The first mistake to avoid: deciding too quickly. Before choosing between deleting, redirecting or rewriting, you must answer 4 key questions for each article concerned.

Question 1 — Does the article have quality inbound backlinks?

Where to check: Google Search Console > Links > Top linked pages externally. Or Ahrefs/Semrush to see the Domain Rating of sites linking to this article.

Why this matters: If a high-authority site links to this article, deleting the page without a 301 redirect is like throwing money out the window. You lose the authority transmitted by that backlink.

Question 2 — Is the topic still relevant and being searched?

Where to check: Google Trends to see if search volume on the topic has structurally declined. Then verify the monthly search volume for the target keyword in Semrush or Ahrefs.

What this implies: If nobody searches for this topic anymore (e.g., a tutorial for an abandoned software), rewriting the article won't help. But if the topic is still active and your content is dated, rewriting makes perfect sense.

Question 3 — Does a stronger page on your site cover the same topic?

What this implies: If yes, you likely have keyword cannibalization. Two pages targeting the same query compete against each other in Google's index. The optimal solution: merge the weaker page's content into the stronger one, then redirect with a 301.

Question 4 — How long would it take to bring the article up to date?

What this implies: If a full update represents more than 4 to 6 hours of work for an article with no backlinks and limited traffic potential, the ROI of rewriting is negative. Better to delete or redirect and invest that time in a higher-potential topic.

2. The Decision Tree

Here's the logic to apply to each obsolete article identified in your audit. Work through the questions in order.

🔍 Does the article have at least 1 quality backlink (DR > 20)?

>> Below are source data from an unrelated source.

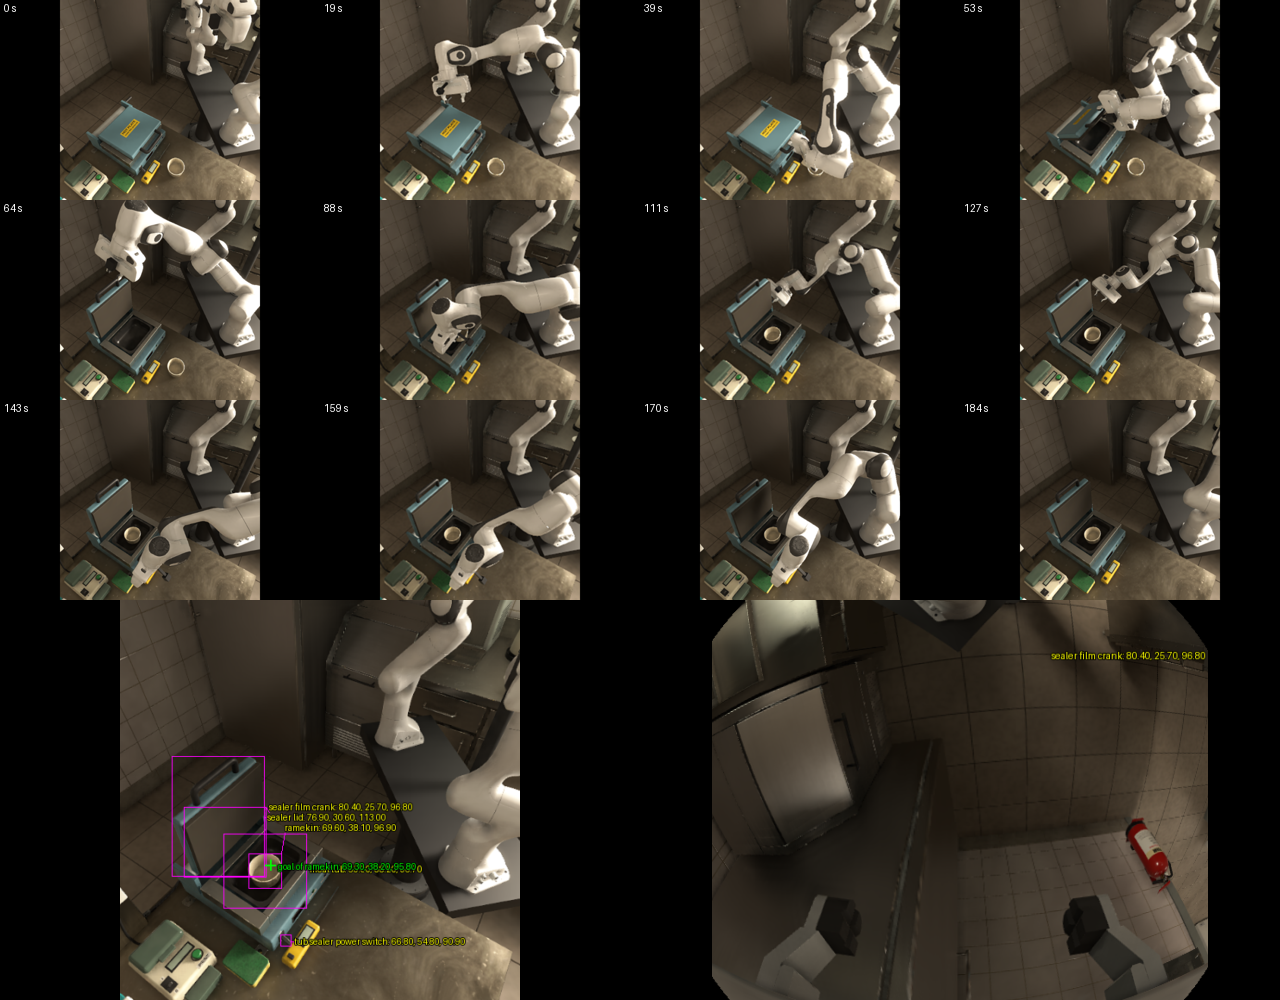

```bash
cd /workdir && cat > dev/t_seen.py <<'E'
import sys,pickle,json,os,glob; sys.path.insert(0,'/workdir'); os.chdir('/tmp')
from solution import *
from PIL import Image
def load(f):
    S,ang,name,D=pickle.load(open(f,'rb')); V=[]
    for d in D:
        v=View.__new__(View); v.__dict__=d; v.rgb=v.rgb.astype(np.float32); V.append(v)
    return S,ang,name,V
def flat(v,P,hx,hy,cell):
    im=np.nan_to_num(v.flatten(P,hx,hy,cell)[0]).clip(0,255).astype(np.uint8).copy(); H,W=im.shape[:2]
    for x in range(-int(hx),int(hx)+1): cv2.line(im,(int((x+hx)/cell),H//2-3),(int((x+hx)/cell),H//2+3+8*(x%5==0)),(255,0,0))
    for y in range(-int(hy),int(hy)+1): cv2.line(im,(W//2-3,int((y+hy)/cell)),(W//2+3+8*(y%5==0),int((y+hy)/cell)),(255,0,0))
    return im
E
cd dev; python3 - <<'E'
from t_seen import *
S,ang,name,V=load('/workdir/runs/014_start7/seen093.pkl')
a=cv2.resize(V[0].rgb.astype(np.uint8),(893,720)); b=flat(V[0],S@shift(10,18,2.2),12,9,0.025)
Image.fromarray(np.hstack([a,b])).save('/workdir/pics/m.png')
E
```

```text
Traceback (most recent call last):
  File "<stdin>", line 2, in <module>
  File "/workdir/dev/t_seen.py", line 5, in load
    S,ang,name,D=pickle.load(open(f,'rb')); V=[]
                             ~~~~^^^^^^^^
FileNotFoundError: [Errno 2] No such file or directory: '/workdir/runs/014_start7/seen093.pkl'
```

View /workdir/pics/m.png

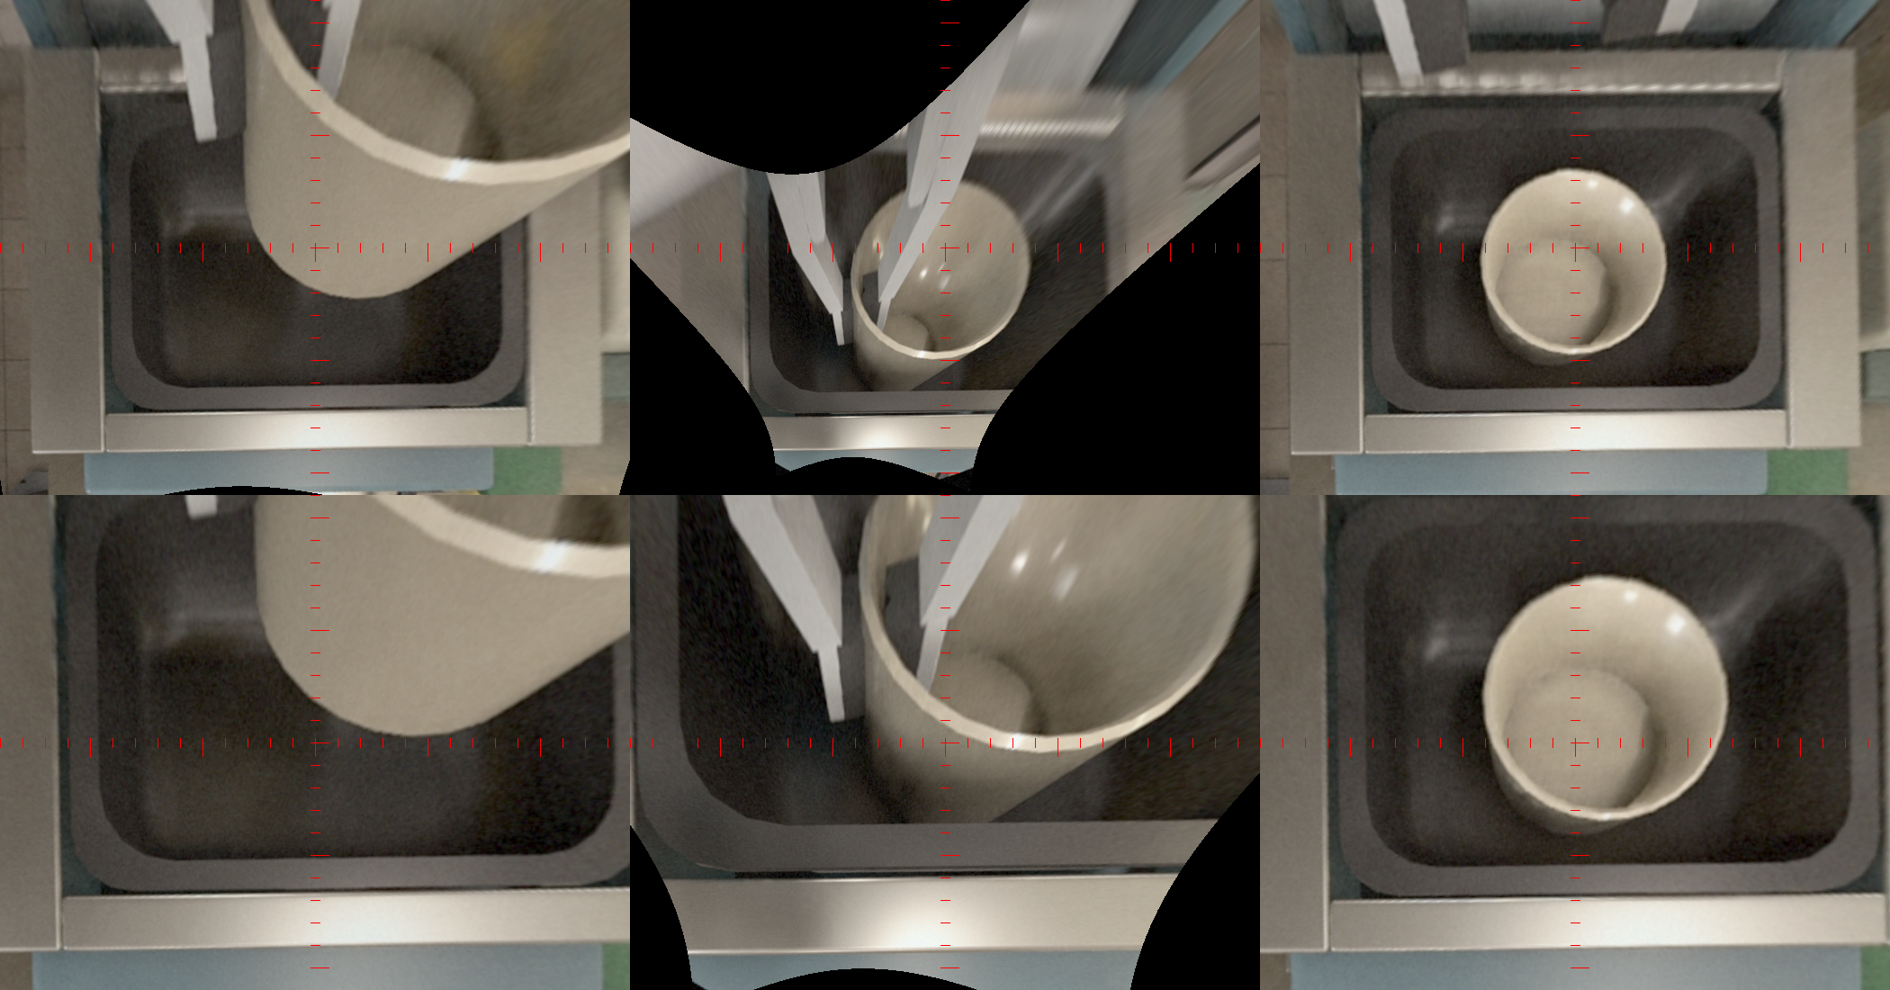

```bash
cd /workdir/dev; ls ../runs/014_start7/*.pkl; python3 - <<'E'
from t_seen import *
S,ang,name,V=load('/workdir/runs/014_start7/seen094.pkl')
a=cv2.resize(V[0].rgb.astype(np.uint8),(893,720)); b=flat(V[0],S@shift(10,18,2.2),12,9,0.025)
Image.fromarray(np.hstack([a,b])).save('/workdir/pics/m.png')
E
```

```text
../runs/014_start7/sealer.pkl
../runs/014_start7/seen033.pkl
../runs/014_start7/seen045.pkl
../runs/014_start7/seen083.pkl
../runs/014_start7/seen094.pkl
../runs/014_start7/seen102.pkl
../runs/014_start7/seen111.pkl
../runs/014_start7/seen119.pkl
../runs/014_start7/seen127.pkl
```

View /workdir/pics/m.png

NO — No significant backlinks

Is the topic still being searched?
NO → Delete (noindex or remove)
YES → Rewrite or merge

YES — Quality backlinks present

Is the topic still relevant?
NO → 301 redirect to closest page
YES → Rewrite — mandatory

3. When and How to Delete

Deletion is the most radical decision but sometimes the most beneficial. Case studies (notably from HubSpot and Ahrefs) have shown that deleting dozens to hundreds of "thin" articles can lead to a 20 to 50% increase in overall traffic within a few months. To understand the mechanisms in depth, read our article why deleting your useless articles boosts your SEO.

Criteria for deletion:

  • Fewer than 5 organic clicks per month over the last 12 months
  • No quality backlinks (DR > 20)
  • Out-of-scope topic or treated far better by another page on the site
  • Factual content that is completely outdated and has no update value
  • Duplicate or near-identical to another one of your articles

Clean deletion procedure:

  1. Check inbound backlinks one last time (GSC + Ahrefs)
  2. Check internal links pointing to this page — fix them before deleting
  3. If you prefer deindexing over physical deletion: add <meta name="robots" content="noindex, nofollow"> and remove the page from your sitemap
  4. If physically deleting: set up a temporary 301 redirect to the thematically closest page for a minimum of 12 months
  5. Request re-indexing in GSC so Google picks up the change quickly

4. When and How to Redirect

The 301 redirect is the middle-ground solution: you remove the page from Google's index while preserving the authority of inbound backlinks, which is transferred to the destination page.

Criteria for redirecting:

  • The article has quality backlinks AND the topic is no longer relevant to rewrite
  • You're merging two articles on the same topic — the old one points to the new one
  • You're renaming or restructuring your URLs during a migration

The golden rules of redirection:

  • Always redirect to the thematically closest page. Redirecting to the homepage is a poor quality signal to Google — it knows very well that this is a "lazy" redirect.
  • Avoid redirect chains. If A redirects to B which redirects to C, consolidate directly to A → C.
  • Keep redirects active for at least 12 months before considering removing them. Some backlink crawlers take months to update their data.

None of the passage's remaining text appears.